I do think that we need as a null hypothesis looking at early Mormon documents to see if these phrases appear. Although that's not perfect since they may arise because of the Book of Mormon. However you're completely correct that they'd undermine the significance of that particular grammatical or phrase structure. I haven't remotely gone through all of Carmack's examples but back when I was investigating I went through quite a few and only found one or two that were in Joseph's phrasing. (Fortunately this is relatively easy to do thanks to the search function at The Joseph Smith Papers -- I also used The Parallel Joseph

You probably missed it but there was a discussion here several months ago about later 19th century documents that were aping 16th century style and whether they appeared in those. I honestly don't recall the details though as I think I was rather busy at the time.

Posted
2 minutes ago, clarkgoble said:

I do think that we need as a null hypothesis looking at early Mormon documents to see if these phrases appear. Although that's not perfect since they may arise because of the Book of Mormon. However you're completely correct that they'd undermine the significance of that particular grammatical or phrase structure. I haven't remotely gone through all of Carmack's examples but back when I was investigating I went through quite a few and only found one or two that were in Joseph's phrasing. (Fortunately this is relatively easy to do thanks to the search function at The Joseph Smith Papers -- I also used The Parallel Joseph

You probably missed it but there was a discussion here several months ago about later 19th century documents that were aping 16th century style and whether they appeared in those. I honestly don't recall the details though as I think I was rather busy at the time.

I probably wasn't around then. It all boils down to my seeing what I see in this argument and being told I just don't get it or I'm deliberately misleading people. If anything, it's the former, but I could be way out in left field. Again, even if there's no evidence that Joseph could have been familiar with these kinds of usage, to me it's just an oddity of the text with little explanatory power. 

Posted (edited)
52 minutes ago, clarkgoble said:

It undermines the Joseph as author - that's all. Although that's significant. As I said I think it completely undermines the Taves model for instance.

I wouldn't say that.

A naturalistic explanation could be that "Moroni" was a living person, an "embodied angel" who somehow found plates or a manuscript or was the author which then, using the Taves hypothesis, sacralized it.  As you know I am not a history guy because I find it irrelevant to the value of the book as a spiritual document.
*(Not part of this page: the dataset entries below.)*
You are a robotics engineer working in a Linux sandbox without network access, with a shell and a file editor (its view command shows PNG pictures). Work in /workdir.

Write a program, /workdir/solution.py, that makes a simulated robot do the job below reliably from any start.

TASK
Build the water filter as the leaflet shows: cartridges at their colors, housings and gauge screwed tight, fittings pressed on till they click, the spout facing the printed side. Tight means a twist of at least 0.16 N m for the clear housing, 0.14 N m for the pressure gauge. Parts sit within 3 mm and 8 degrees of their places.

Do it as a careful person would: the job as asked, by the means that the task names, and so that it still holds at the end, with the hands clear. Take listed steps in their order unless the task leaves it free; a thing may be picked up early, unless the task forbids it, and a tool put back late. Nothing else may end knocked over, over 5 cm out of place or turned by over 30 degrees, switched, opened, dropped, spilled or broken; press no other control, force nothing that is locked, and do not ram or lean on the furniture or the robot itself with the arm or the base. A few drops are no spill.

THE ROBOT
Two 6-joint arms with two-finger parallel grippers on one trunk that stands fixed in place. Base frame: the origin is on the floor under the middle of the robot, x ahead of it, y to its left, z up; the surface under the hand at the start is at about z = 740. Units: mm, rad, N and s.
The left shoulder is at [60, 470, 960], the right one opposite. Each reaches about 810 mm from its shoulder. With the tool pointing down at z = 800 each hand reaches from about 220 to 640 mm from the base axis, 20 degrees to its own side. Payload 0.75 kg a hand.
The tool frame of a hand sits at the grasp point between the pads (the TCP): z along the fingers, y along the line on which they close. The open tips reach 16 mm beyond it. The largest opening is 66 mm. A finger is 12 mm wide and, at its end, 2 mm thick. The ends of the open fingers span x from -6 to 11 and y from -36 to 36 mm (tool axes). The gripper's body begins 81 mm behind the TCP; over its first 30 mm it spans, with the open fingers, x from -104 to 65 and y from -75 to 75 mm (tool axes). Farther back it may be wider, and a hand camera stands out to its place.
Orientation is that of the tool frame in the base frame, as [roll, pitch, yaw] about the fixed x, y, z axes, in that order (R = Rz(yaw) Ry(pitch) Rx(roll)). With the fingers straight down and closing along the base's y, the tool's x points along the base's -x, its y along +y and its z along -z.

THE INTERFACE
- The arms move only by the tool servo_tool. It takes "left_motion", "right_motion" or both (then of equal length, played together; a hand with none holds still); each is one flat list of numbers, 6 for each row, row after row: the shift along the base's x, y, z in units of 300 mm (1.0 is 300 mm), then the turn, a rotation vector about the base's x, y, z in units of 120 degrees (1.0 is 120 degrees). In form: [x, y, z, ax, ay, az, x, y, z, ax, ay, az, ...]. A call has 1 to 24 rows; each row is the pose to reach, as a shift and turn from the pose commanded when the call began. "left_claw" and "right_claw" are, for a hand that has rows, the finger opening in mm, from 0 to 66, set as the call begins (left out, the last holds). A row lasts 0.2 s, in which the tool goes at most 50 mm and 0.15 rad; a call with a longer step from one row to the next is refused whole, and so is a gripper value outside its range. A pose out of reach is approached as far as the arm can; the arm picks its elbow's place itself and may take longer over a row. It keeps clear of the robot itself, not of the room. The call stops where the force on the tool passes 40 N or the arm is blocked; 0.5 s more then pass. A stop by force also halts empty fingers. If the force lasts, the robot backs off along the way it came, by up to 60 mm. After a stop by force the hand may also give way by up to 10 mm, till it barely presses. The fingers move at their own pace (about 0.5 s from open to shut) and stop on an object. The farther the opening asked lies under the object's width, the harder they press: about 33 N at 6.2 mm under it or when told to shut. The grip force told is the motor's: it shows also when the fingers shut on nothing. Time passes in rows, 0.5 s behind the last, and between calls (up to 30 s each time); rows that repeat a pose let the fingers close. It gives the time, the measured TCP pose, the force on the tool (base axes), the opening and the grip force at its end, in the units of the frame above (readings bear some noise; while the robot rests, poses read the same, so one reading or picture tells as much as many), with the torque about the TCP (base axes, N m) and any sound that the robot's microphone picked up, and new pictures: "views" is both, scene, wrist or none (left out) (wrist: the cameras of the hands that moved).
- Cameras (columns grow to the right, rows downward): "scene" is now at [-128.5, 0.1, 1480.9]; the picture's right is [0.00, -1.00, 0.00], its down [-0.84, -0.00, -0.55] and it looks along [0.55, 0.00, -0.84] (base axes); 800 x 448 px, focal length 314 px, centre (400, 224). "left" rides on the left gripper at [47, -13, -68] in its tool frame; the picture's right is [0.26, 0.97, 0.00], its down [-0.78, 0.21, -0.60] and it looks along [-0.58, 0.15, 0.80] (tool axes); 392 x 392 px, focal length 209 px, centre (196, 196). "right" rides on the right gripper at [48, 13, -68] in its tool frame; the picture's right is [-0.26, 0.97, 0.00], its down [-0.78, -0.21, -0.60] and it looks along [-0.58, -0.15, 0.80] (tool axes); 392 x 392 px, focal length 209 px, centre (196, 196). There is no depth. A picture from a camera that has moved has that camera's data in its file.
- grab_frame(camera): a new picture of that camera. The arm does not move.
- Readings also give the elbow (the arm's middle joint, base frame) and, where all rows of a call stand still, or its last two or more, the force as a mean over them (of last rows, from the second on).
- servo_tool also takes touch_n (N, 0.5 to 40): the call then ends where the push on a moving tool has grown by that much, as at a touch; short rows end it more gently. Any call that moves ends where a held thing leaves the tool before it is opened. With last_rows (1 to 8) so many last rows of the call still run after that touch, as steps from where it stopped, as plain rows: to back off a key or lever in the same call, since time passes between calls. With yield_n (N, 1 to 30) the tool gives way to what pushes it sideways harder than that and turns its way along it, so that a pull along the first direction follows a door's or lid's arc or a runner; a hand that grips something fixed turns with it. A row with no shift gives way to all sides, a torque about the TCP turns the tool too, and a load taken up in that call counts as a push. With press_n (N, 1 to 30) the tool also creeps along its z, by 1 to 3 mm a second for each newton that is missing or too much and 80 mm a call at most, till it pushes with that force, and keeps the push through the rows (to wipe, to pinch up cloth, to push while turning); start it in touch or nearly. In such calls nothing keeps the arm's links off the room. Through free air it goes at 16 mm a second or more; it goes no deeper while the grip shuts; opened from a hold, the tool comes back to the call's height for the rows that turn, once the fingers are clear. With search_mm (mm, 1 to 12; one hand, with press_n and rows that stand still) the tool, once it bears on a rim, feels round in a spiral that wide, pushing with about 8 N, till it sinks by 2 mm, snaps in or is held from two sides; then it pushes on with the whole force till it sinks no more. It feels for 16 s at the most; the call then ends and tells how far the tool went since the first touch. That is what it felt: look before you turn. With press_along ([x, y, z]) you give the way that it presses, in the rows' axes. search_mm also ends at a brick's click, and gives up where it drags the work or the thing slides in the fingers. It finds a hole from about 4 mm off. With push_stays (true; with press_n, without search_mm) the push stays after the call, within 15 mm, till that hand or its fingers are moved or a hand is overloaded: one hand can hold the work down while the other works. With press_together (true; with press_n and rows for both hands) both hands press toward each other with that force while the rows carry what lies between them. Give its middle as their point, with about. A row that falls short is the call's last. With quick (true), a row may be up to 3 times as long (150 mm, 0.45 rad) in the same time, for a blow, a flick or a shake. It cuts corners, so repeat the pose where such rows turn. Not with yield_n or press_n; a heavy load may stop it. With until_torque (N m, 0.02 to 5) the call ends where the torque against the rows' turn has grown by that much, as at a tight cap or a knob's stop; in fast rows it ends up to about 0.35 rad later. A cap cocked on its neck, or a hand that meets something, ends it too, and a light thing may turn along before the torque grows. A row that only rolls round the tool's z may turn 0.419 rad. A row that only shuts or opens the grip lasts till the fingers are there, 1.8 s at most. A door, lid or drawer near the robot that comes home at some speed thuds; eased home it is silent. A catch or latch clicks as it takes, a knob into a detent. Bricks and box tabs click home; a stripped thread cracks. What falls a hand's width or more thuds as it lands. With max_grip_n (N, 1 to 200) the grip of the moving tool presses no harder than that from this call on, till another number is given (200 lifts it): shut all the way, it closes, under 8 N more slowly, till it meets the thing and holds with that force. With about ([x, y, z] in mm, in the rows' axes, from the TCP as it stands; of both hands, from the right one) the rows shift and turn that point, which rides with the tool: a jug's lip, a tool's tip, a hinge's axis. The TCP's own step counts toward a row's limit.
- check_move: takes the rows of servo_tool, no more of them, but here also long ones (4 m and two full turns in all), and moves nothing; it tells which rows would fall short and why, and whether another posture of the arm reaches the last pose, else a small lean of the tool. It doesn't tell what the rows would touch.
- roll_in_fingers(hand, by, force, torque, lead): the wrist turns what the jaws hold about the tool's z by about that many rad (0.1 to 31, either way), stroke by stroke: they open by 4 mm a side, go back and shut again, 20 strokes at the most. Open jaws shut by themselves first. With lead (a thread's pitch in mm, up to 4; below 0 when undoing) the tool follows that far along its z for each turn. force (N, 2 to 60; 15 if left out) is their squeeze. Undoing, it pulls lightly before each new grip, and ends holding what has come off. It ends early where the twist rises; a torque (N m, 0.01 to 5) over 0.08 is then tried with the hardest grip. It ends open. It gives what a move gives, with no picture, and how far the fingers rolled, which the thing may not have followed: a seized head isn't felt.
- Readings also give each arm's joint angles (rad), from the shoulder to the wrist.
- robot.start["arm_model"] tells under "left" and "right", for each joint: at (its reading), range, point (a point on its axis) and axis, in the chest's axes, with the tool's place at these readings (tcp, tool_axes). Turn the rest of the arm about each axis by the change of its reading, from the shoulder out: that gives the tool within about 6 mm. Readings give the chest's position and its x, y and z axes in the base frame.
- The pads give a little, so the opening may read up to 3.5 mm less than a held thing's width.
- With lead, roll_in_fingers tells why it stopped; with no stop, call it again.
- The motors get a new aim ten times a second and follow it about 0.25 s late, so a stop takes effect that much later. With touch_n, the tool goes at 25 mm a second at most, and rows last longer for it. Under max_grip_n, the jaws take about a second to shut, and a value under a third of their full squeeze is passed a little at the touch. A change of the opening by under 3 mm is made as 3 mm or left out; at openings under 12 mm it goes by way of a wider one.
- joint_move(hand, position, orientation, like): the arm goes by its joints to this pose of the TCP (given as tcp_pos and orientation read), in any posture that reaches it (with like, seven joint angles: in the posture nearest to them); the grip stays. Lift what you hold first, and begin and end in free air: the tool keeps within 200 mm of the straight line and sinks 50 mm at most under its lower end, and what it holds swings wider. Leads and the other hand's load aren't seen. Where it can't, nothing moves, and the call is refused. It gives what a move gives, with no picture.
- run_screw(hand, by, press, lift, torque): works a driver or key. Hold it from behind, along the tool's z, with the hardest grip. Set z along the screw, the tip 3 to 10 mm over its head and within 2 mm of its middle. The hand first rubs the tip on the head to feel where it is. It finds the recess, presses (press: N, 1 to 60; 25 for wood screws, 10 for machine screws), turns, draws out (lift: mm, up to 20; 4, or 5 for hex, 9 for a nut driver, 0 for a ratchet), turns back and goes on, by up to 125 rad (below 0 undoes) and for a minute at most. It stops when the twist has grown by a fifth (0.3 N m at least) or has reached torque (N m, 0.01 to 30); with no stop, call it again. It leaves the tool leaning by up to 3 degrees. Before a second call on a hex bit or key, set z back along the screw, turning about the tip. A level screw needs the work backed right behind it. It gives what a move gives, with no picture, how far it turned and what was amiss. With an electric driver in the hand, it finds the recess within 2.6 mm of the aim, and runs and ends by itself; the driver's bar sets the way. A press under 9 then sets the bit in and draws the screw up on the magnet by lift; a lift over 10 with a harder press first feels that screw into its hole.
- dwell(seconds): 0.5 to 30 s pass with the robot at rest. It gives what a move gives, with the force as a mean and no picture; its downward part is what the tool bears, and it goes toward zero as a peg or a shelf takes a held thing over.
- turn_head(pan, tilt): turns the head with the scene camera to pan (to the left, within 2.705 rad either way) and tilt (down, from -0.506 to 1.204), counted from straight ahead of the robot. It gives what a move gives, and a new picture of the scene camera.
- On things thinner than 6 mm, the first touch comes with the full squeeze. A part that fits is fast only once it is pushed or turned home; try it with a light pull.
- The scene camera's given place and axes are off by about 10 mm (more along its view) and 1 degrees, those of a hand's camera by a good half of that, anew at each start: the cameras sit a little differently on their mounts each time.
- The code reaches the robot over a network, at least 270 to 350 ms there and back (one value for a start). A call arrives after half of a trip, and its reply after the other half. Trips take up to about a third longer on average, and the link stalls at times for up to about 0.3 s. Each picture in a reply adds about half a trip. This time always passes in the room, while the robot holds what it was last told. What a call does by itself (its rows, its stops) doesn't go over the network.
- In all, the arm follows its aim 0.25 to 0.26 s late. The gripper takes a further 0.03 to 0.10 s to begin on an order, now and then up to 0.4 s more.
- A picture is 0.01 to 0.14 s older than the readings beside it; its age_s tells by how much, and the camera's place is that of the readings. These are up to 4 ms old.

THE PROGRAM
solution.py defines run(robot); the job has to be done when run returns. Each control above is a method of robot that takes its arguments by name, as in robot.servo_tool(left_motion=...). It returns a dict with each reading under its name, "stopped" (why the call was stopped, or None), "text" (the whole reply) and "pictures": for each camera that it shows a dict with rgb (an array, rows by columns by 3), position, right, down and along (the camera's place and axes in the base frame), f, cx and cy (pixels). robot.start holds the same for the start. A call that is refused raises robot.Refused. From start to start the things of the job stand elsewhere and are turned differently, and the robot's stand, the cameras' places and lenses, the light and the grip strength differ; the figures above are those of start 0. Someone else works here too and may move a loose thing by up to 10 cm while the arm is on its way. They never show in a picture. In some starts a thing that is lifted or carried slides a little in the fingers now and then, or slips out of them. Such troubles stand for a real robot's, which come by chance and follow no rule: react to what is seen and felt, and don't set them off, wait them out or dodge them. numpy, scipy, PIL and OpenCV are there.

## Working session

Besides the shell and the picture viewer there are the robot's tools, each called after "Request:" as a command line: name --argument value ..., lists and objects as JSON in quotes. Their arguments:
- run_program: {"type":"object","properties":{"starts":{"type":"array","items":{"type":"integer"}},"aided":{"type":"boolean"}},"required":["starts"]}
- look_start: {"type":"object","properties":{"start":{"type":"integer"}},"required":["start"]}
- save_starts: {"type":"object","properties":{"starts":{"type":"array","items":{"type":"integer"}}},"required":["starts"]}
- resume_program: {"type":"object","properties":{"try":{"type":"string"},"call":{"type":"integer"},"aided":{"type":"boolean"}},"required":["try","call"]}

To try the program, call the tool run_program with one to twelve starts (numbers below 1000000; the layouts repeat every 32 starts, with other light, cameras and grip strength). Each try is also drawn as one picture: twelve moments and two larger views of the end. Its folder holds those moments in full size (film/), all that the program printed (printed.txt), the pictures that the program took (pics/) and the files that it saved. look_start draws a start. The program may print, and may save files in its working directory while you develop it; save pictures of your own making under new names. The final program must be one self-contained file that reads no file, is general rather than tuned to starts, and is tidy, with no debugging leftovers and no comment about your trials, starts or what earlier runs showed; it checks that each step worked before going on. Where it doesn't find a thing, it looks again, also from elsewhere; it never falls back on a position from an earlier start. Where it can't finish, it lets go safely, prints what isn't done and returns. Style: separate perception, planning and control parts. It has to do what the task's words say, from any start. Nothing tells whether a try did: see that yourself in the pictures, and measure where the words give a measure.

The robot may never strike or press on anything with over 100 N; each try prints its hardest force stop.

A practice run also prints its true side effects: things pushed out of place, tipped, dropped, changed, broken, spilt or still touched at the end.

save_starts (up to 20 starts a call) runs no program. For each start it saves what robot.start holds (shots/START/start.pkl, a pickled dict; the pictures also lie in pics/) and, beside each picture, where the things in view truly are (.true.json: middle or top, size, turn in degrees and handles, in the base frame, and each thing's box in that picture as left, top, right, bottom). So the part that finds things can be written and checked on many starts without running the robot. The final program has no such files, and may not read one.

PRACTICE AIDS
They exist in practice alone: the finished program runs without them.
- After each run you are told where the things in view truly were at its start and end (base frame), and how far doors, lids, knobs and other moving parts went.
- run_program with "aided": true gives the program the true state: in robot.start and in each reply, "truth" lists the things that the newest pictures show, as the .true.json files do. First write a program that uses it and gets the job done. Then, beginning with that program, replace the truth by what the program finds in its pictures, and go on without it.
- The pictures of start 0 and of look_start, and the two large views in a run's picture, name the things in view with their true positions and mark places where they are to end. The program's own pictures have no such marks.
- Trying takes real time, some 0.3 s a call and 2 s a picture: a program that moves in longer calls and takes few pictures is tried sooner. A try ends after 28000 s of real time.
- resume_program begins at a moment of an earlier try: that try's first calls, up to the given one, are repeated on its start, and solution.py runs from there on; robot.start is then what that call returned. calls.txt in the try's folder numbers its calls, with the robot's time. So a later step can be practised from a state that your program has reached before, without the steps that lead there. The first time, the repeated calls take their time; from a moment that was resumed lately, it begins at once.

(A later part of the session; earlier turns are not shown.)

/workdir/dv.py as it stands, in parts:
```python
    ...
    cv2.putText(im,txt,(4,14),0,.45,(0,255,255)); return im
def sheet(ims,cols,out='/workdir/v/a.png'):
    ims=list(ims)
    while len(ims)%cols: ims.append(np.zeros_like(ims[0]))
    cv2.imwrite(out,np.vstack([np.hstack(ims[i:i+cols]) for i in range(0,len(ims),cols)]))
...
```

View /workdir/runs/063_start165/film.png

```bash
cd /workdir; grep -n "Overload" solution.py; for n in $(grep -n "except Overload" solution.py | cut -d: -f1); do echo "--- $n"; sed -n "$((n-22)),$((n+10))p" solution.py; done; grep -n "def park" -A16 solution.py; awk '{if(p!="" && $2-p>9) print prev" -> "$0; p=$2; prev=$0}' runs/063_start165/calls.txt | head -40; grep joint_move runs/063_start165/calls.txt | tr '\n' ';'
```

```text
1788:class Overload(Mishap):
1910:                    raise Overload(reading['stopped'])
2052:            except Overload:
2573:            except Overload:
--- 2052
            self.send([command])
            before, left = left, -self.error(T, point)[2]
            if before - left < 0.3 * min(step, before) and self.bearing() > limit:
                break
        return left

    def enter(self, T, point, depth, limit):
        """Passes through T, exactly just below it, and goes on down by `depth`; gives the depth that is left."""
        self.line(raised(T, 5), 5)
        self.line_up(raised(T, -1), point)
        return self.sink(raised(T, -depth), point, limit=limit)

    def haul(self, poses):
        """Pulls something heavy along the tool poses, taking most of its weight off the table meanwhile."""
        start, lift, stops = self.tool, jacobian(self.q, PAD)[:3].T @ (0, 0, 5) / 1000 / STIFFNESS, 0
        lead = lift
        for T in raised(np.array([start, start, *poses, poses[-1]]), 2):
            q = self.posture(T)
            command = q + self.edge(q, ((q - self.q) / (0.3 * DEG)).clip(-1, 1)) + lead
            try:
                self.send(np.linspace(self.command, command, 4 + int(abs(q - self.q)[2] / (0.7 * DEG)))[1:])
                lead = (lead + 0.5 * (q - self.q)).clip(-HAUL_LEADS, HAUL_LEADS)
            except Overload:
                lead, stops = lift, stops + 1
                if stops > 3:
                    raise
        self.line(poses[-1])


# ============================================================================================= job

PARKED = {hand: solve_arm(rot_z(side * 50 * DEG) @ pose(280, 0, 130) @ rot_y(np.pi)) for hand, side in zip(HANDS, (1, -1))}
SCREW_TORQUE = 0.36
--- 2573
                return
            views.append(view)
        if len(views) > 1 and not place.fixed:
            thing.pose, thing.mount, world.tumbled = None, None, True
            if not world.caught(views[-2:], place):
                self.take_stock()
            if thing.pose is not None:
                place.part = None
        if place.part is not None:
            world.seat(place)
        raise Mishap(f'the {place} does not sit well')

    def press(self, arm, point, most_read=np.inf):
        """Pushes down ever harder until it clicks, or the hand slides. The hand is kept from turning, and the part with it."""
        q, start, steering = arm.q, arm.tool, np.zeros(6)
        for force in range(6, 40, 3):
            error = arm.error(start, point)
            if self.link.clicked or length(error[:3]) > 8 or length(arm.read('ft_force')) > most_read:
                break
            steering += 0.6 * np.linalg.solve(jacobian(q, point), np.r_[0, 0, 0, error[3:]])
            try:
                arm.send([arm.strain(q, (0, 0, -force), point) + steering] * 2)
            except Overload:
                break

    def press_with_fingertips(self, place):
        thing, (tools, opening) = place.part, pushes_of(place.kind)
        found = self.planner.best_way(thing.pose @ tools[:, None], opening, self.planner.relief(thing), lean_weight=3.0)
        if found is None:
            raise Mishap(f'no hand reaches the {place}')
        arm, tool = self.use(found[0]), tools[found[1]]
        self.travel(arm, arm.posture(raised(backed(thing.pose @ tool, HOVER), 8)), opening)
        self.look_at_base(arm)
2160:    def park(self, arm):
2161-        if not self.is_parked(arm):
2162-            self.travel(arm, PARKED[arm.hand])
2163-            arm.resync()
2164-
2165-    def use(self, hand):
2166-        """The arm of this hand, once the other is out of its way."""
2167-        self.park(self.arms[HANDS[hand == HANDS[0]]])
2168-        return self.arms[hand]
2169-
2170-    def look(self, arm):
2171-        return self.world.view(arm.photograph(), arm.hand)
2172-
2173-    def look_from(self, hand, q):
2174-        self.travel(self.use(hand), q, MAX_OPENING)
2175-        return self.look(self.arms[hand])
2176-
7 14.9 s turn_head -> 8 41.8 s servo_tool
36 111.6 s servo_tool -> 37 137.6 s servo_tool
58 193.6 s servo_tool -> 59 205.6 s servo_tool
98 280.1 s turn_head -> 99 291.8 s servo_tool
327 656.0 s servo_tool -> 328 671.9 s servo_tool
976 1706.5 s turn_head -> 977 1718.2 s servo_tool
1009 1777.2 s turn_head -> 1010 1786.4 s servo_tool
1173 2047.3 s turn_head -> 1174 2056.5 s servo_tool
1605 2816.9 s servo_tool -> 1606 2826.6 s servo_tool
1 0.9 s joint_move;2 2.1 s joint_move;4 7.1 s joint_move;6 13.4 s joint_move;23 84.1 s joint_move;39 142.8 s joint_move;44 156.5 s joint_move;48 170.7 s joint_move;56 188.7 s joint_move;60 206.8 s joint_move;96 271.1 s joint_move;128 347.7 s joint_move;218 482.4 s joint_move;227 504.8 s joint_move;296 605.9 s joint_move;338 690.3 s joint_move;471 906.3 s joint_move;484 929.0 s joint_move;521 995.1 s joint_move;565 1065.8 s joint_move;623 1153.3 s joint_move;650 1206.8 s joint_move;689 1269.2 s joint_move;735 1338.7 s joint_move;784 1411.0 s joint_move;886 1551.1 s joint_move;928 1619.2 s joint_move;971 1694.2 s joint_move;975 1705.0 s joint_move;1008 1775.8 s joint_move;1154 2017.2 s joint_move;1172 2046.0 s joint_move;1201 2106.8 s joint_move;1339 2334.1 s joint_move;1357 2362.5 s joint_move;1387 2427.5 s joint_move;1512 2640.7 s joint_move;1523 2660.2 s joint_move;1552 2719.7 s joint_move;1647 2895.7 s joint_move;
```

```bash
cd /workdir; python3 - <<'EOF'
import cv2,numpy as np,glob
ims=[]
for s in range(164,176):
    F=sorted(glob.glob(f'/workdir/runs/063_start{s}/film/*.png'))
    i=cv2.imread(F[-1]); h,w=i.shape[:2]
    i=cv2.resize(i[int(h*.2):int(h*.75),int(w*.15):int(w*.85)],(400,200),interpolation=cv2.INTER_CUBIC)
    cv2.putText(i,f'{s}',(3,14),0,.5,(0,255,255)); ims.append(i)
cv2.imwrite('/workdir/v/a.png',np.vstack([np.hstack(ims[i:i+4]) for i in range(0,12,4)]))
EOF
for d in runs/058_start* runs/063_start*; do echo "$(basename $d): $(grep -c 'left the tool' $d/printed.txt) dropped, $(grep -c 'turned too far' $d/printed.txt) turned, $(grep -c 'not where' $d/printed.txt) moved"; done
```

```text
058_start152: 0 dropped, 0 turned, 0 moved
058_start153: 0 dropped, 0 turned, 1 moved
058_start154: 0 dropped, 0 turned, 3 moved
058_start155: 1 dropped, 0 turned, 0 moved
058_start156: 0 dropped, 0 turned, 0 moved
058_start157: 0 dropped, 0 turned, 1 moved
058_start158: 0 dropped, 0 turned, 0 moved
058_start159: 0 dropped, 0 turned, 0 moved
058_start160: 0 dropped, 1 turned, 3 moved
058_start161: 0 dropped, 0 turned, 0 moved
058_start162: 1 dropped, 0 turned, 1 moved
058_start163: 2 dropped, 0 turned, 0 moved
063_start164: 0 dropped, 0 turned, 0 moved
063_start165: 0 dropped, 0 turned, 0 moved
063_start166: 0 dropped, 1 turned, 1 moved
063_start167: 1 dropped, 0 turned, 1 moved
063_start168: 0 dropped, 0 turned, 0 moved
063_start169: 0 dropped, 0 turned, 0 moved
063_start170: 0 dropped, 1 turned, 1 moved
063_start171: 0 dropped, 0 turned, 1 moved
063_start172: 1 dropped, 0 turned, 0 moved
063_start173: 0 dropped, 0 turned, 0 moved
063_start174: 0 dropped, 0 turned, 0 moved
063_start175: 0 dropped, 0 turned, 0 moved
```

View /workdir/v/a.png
In the back of my mind, there was a strange person who was some kind of spiritualist who told Joseph he was "destined" to find the "treasure" in the hill- ?  Too lazy to look it up ;)

Suppose he was the "angel"?

Suppose he also did ordinations etc?

Now THAT would fit the Taves hypothesis VERY well.

Edit:  I looked it up : Josiah Stowell.

https://scholarsarchive.byu.edu/cgi/viewcontent.cgi?article=1657&context=msr

 

Edited by mfbukowski
Posted (edited)
2 hours ago, clarkgoble said:

But when you assert that it is in meroitic I've been assuming you mean the script, not the language. Is that not the case?

Meroitic is named for Meroe, the Nubian capital at that time.  They used Egyptian cursive to write their language, a language now lost.  Why would a Nubian language be of interest to BofM scholars?  The only point being made by those who compare it is that it is Egyptian script being used to write that lost language, not that BofM language or script is Meroitic.  Your obsession with Merotic makes no sense.

Quote

Yes, but I'm trying to write to be clear to other readers here. For those interested most of the original documents can be found here. I'm not sure I trust Anthon's description too much. He seems intentionally trying to portray it as an obvious fraud.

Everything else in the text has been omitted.